Observé su guardacamisa y pantalón, raídos por el tiempo y zurcidos por la mugre mal disimulada, que hacían juego con sus chancletas de goma de un rojo marchito que ¨i-que¨ vestían sus pies. Las llevaba sesgadas y sus talones borlados por gruesas callosidades pisaban el suelo, pues habían olvidado cómo ocupar su lugar en aquel precario espacio. Se le notaba ¨muy tocado¨ —un término que solemos aplicar los médicos a aquellos enfermos de muy mal semblante, generalmente tocados por la infección aguda—, más que tocado, tal vez muy aporreado y vapuleado por la enfermedad, como en realidad deberíamos decir: un estado general muy delicado, un aspecto de cruel y aguzado morbo, una pajiza palidez entremezclada aquí y allá con manchas marrones hidrosolubles que el agua y el jabón hubieran eliminado en un minuto, lujo negado a los habitantes de barriadas no muy lejos de mi comodidad, de la suya…

Con voz agachadiza me dio detalles de su dolencia: su malestar, su inapetencia, sus escalofríos y aquel fogaje vespertino que le asustaba y en que sentía que se le iba la vida, su dolor en el costado derecho que reptando hasta su hombro, le atajaba el respiro.

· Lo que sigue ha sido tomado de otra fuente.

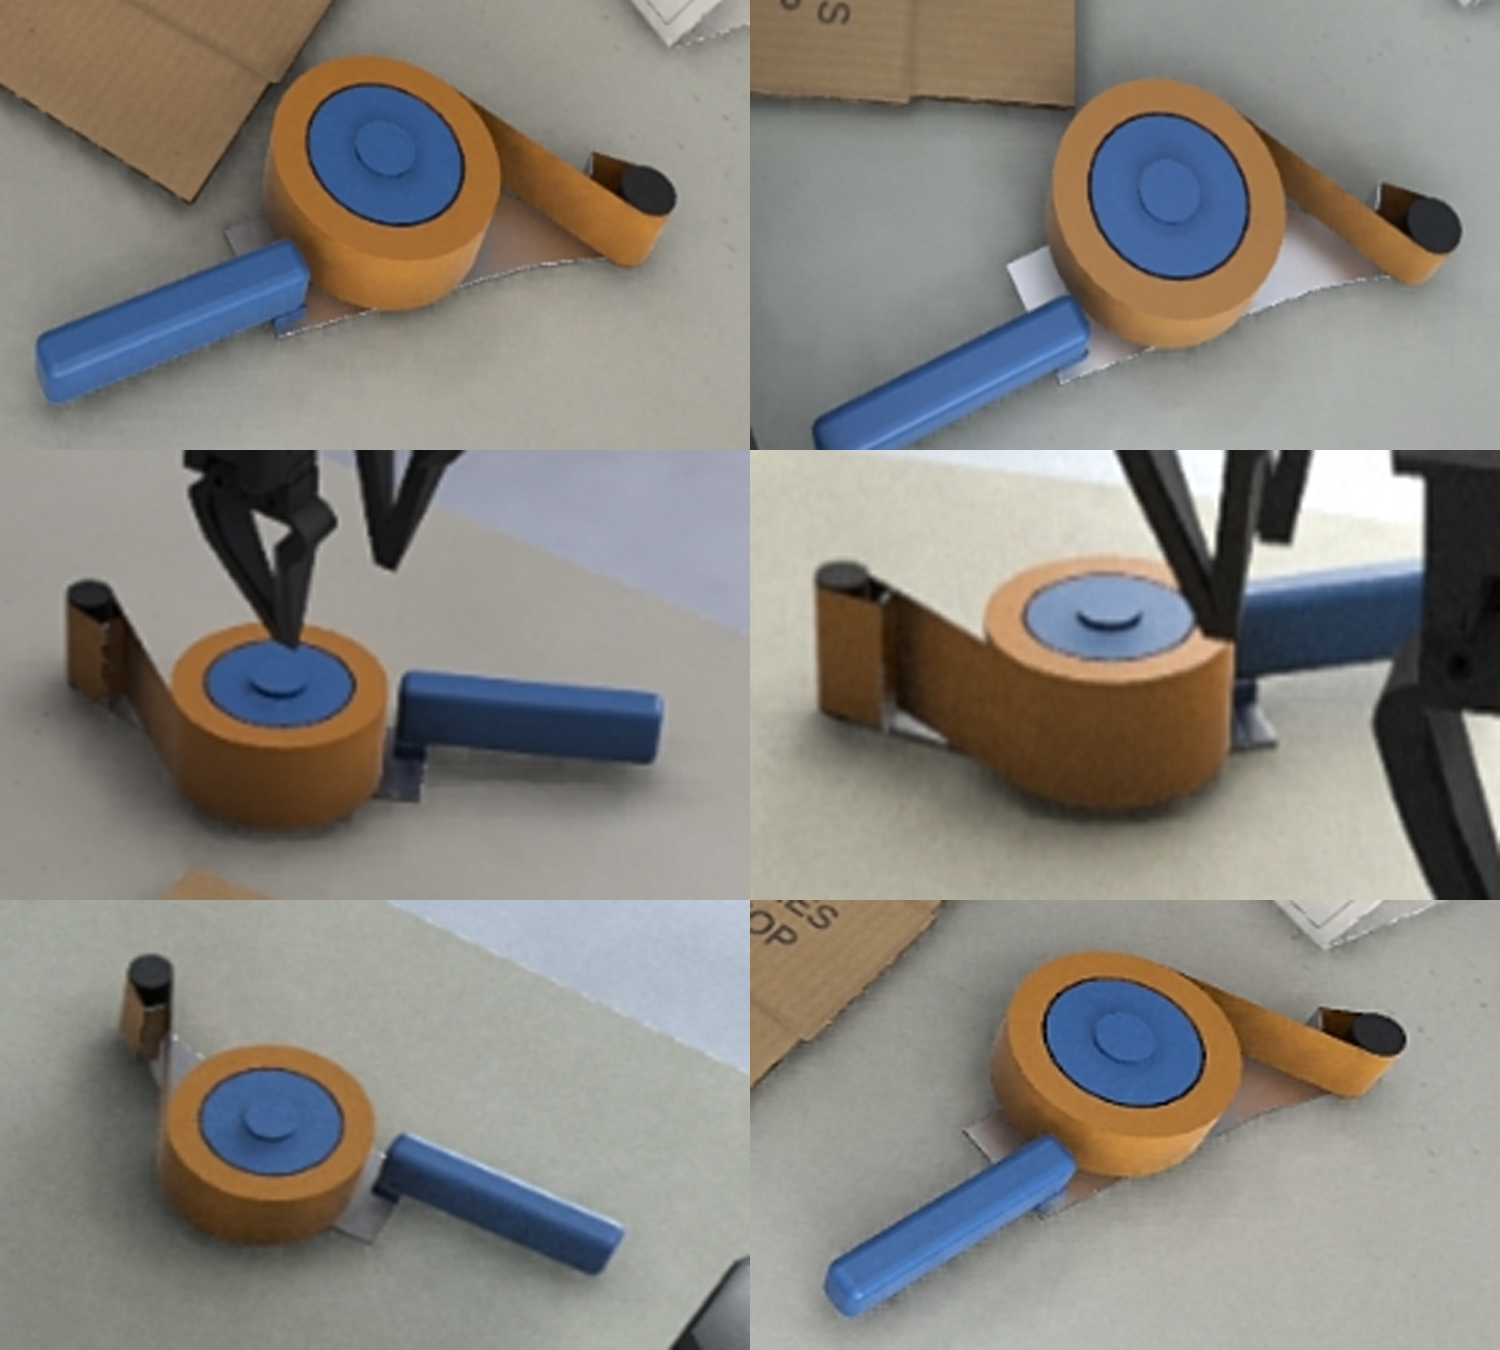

Sí, respiraba superficialmente, como para no tentar al demonio enfurecido que se arrochelaba en su hipocondrio derecho. Pero, más a menudo de lo que él hubiera querido, era interrumpido por un HIPO iterativo y sonoro, violento y agotador que ya contaba muchos días y noches, que le impedía el comer y el dormir, y que acrecentaba aún más el dolor nacido donde sus manos se posaban:

¡Hip… Hic… Hip… Hic… era la voz imitativa de HIP-ólito Guiñaposo…! Cada sacudida de su cuerpo ¨in toto¨ le obligaba a inclinarse aún más hacia su derecha, imitando aún más una medialuna turca para evitar el doloroso resalto traído por la brusca contracción de su diafragma. Su piel ardía en fiebre y con mi oftalmoscopio alcancé a ver en sus conjuntivas, lentos y fatigados trenes de glóbulos rojos aglomerados moviéndose en las delgadas vénulas, expresión clínica de la presencia en su sangre de rezumantes reactantes de la fase aguda de la inflamación. Su hígado era enorme y muy doloroso a la suave palpación. Los ruidos cardíacos podían ser auscultados con increíble fidelidad a la derecha más extremosa de la víscera, donde habitualmente no se dejan oír.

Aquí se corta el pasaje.